Наказание было прервано. Солдаты загнали нас в барак и заперли двери. Они забыли отнять от нас ножнички, и с того дня в женском бараке стали делать маникюр.
«ЛАГЕРЬ КОЛЛЕР»
«Лагерной холерой» называлась та болезнь, которой заболевали все, кто раньше, кто позже: и сильные и слабые, и молодые и старые, и одинокие и те, кого на свободе ждала семья. Болезнь выражалась в том, что человек на голодном пайке совсем терял аппетит. Он становился неразговорчивым, угрюмым, то апатичным, то раздражительным и обычно проводил дни и ночи в лежании и смотрении в одну точку.

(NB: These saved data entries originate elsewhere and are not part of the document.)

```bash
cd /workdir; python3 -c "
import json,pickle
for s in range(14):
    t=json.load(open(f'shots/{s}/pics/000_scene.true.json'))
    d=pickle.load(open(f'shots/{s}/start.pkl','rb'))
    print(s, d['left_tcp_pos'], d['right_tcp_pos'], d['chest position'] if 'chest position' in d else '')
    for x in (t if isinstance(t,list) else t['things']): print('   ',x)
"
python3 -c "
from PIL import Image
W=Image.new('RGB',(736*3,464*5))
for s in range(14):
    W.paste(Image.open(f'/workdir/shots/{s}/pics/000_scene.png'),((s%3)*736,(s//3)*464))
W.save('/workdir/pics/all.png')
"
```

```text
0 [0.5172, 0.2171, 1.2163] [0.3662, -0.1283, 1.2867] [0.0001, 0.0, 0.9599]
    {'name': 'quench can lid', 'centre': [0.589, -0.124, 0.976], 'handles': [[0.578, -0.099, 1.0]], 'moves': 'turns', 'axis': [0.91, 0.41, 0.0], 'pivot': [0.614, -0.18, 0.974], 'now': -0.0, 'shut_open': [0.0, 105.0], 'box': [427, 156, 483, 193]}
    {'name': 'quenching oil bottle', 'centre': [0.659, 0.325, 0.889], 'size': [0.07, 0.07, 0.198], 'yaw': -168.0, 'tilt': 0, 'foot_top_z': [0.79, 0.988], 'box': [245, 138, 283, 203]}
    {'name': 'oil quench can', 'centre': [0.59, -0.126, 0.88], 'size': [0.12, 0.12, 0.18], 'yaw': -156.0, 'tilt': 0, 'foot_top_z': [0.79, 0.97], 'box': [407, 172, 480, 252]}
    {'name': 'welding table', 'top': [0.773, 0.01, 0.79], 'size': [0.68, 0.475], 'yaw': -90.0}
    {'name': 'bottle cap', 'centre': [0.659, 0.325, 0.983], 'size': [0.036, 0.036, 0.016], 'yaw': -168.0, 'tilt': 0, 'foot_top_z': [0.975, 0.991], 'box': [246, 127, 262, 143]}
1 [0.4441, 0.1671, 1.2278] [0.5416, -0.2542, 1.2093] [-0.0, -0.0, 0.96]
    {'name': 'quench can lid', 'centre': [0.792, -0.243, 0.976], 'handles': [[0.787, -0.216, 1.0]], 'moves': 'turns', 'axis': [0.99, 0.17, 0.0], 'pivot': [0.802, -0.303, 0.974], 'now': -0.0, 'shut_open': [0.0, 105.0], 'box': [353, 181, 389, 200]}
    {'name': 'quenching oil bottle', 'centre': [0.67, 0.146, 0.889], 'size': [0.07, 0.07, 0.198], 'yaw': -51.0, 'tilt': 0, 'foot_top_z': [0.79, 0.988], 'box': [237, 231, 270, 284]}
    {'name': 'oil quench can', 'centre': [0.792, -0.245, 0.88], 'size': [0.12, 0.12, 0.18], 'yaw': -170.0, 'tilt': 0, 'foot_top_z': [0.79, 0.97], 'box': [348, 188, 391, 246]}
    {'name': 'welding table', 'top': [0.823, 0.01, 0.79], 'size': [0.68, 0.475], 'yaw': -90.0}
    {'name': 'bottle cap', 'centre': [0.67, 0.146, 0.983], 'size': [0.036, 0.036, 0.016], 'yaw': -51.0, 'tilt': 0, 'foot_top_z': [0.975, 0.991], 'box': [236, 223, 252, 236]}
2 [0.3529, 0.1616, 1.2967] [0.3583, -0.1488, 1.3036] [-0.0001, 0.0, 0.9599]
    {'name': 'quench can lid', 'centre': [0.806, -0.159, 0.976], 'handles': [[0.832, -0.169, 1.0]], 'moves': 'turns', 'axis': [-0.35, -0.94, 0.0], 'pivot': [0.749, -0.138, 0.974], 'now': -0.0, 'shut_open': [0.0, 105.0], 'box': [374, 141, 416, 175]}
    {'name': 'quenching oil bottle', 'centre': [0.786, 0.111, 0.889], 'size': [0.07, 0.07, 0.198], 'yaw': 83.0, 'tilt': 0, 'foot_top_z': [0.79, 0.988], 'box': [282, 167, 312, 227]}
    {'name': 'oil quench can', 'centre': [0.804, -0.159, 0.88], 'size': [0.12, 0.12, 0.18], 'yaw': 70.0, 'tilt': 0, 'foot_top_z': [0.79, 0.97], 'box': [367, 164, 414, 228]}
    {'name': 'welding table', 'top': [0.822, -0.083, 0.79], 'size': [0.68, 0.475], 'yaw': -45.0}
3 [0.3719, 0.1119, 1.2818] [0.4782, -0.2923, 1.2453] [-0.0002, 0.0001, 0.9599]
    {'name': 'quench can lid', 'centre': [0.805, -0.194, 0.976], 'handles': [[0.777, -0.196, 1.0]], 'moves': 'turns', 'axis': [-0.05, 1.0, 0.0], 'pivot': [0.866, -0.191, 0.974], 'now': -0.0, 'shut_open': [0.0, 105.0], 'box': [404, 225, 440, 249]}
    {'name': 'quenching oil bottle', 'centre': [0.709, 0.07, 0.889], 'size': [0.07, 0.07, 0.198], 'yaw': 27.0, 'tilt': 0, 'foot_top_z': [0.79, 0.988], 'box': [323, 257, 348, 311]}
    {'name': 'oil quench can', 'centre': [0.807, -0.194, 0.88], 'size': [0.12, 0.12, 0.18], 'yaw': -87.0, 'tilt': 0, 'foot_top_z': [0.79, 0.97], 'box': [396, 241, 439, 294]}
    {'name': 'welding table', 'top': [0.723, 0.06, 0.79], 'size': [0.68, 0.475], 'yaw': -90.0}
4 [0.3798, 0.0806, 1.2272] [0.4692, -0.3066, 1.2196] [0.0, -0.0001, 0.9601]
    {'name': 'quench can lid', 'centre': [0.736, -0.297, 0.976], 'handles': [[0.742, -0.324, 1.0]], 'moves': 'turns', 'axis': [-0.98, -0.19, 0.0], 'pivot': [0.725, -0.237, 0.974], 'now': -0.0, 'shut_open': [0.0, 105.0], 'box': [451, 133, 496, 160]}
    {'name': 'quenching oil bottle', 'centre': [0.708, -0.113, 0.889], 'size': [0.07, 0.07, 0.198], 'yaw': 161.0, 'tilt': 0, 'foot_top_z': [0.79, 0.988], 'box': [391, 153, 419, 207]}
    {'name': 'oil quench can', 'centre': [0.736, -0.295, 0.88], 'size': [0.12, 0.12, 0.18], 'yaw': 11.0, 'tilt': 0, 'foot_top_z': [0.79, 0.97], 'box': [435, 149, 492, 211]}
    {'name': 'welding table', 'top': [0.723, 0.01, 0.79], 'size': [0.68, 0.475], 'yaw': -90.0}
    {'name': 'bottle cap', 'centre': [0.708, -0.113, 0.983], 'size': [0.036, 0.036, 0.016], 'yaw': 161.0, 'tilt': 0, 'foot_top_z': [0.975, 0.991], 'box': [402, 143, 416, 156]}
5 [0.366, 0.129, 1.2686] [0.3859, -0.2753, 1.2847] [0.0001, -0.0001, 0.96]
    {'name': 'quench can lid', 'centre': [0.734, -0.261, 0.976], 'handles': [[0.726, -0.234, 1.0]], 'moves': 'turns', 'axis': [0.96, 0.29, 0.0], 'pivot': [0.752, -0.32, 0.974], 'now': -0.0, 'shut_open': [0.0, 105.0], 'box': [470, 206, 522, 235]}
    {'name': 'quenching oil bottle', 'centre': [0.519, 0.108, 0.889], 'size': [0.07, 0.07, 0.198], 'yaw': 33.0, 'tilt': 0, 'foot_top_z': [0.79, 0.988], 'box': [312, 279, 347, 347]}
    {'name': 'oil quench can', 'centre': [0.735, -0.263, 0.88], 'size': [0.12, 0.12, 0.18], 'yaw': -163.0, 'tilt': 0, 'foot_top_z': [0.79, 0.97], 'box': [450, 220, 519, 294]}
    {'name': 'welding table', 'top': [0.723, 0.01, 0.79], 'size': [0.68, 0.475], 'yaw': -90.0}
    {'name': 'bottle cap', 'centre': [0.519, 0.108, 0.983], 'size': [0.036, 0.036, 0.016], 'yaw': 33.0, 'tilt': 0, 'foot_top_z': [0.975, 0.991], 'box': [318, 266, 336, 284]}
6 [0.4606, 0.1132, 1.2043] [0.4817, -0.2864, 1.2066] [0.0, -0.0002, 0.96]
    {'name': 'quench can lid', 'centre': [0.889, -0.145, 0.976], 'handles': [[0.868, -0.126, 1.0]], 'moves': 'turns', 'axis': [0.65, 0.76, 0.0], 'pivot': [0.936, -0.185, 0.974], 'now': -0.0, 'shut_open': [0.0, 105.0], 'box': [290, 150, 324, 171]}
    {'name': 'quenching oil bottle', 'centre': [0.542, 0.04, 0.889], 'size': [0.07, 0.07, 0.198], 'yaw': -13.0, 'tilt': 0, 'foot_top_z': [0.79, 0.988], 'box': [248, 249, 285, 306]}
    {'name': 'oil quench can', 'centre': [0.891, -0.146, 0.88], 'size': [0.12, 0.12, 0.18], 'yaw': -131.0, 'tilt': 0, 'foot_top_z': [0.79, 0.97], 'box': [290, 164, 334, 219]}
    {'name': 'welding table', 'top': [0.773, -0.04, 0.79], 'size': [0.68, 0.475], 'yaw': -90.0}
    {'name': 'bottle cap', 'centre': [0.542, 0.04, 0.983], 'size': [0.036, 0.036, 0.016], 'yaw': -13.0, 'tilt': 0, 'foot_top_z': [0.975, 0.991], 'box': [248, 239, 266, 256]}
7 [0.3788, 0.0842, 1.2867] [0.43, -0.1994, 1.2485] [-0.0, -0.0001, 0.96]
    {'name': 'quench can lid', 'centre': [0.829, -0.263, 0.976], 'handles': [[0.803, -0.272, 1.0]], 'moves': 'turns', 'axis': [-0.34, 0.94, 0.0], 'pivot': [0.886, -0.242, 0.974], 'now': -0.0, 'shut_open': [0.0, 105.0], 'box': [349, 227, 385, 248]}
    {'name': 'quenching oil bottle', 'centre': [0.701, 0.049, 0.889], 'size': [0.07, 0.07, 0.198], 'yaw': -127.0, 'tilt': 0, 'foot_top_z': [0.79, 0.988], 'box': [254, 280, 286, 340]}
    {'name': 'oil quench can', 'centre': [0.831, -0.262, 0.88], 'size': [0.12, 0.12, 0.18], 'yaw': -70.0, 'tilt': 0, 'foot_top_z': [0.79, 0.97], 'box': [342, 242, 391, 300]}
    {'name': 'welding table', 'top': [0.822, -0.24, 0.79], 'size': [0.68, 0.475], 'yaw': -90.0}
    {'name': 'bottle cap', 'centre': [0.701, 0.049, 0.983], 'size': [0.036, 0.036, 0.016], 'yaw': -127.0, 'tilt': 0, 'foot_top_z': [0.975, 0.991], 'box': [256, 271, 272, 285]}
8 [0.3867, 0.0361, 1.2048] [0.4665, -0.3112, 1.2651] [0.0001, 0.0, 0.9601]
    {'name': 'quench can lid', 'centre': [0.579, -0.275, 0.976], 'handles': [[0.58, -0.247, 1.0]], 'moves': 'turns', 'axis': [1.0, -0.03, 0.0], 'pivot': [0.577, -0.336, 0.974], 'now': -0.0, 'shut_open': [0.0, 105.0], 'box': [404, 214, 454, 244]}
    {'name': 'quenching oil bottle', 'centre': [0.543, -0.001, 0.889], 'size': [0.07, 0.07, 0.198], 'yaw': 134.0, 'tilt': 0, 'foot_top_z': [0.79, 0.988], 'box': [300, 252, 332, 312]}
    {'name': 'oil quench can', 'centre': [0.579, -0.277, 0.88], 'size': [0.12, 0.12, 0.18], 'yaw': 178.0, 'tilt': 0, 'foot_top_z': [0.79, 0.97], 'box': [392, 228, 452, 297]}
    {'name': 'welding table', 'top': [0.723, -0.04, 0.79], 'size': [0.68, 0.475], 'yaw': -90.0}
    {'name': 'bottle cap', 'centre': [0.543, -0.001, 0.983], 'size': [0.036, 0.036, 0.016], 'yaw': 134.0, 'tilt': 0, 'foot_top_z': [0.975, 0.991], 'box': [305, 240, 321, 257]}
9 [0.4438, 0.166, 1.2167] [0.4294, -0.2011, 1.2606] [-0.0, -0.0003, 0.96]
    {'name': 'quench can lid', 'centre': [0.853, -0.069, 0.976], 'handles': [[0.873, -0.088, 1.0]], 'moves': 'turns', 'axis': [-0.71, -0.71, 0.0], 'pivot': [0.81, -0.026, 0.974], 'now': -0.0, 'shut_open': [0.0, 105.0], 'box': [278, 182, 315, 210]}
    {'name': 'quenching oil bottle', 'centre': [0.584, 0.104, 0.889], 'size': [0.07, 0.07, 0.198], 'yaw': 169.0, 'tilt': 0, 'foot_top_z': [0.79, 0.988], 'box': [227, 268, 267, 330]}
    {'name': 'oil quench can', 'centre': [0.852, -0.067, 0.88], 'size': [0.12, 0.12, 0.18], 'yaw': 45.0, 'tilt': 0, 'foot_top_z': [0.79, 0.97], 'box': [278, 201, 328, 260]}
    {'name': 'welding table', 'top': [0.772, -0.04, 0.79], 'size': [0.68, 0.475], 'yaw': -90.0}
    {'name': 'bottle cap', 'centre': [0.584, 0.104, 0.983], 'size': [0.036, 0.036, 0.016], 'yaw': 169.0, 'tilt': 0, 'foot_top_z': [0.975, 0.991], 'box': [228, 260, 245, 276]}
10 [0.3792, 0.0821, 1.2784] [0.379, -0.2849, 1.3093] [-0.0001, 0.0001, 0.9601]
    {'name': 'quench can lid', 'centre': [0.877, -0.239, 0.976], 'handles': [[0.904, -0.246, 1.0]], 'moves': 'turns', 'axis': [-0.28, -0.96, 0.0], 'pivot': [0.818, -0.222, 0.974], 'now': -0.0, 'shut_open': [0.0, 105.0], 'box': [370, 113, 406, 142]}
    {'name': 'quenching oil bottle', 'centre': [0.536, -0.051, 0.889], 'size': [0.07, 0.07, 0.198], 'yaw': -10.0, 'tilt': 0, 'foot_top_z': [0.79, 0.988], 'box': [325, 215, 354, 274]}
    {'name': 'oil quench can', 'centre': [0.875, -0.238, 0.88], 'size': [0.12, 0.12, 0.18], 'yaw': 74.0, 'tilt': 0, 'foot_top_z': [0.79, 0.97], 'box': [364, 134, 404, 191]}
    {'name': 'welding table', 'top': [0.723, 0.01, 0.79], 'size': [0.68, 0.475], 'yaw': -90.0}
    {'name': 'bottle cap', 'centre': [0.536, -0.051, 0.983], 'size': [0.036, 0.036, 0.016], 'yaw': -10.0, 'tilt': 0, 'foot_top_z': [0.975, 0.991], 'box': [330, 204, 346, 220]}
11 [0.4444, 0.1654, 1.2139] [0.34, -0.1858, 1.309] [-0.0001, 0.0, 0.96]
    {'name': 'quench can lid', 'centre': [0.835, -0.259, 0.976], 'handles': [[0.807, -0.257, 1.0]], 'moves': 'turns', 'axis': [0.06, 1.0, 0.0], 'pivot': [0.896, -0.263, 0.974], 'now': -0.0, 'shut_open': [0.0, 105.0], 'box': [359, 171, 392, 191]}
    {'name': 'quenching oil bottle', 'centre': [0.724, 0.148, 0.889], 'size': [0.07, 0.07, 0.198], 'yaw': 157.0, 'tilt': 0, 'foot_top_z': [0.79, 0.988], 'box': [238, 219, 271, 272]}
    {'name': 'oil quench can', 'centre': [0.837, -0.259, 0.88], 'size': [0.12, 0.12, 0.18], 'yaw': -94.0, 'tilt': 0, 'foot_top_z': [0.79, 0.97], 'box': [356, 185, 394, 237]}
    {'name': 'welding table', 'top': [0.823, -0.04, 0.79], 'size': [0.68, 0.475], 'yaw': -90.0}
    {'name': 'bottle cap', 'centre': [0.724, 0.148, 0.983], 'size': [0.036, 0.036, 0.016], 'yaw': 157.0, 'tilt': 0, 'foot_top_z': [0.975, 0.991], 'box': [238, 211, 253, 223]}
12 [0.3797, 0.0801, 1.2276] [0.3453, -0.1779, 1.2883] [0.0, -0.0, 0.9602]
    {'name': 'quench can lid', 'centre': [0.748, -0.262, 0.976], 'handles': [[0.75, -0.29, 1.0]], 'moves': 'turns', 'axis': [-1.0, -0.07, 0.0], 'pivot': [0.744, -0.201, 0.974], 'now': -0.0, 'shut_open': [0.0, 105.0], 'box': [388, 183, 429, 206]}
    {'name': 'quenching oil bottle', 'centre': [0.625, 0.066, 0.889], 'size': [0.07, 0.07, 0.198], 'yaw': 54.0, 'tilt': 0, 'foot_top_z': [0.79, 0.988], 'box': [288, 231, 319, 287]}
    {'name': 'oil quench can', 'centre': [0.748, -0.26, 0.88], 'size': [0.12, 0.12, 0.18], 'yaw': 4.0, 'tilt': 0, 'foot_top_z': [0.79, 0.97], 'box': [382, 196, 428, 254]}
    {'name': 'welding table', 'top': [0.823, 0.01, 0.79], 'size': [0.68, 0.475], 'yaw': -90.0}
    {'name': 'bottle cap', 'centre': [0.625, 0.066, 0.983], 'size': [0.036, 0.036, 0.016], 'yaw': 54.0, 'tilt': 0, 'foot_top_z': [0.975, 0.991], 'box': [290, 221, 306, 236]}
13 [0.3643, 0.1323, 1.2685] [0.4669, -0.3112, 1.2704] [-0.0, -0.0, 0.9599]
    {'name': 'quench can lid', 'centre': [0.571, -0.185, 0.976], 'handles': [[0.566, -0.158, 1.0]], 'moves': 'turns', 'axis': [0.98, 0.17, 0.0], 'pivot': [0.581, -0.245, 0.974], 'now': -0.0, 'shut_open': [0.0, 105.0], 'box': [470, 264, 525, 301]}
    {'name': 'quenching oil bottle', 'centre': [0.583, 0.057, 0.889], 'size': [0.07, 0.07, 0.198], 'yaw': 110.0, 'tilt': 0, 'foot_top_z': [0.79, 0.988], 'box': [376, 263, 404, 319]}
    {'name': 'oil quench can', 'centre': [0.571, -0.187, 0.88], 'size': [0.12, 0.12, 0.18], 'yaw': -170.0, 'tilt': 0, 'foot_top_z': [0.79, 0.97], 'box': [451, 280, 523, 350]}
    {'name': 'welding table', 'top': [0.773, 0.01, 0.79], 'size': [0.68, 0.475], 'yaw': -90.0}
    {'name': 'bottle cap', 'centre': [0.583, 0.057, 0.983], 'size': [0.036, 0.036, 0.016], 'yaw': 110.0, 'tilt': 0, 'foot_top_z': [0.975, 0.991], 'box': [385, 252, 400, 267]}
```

У одних, устойчивых и крепких, лагерная холера проходила без всяких последствий для кого-либо, кроме самого больного. Она продолжалась более длинный или короткий период и в один, обычно неожиданно солнечный день, под влиянием тепла, света, чьей-то улыбки, чьей-то дружеской ласки — исчезала. Но был и второй, опасный тип заболевания.
Заболевшего этой болезнью сразу же замечал опытный глаз тюремщиков. Они знали, что теперь у них имеется шанс заставить «холерного» говорить, то есть, что он созрел для допроса, на котором он сам «признается» во всех обвинениях и назовет других, целый ряд имен.
В помещение Эф-Эс-Эс вызывали на допрос почти ежедневно, поскольку капитан Кеннеди и его «борзые» были в лагере. Но они путешествовали. Благодаря «латрине» и приезжающим, мы узнали, что, кроме Вольфсберга, существуют еще два небольших вспомогательных лагеря. Вскоре один из них, Федераум, был ин корпоре переселен к нам. С этой партией прибыла и русская, Машенька И., бывшая военная служащая немецкого Вермахта, хохлушечка из-под Полтавы, подсоветская, однако, прекрасно говорившая по-немецки с акцентом, в котором ей могли позавидовать австрийки. Приезд этой веселой, симпатичной девушки внес в мою жизнь большую радость.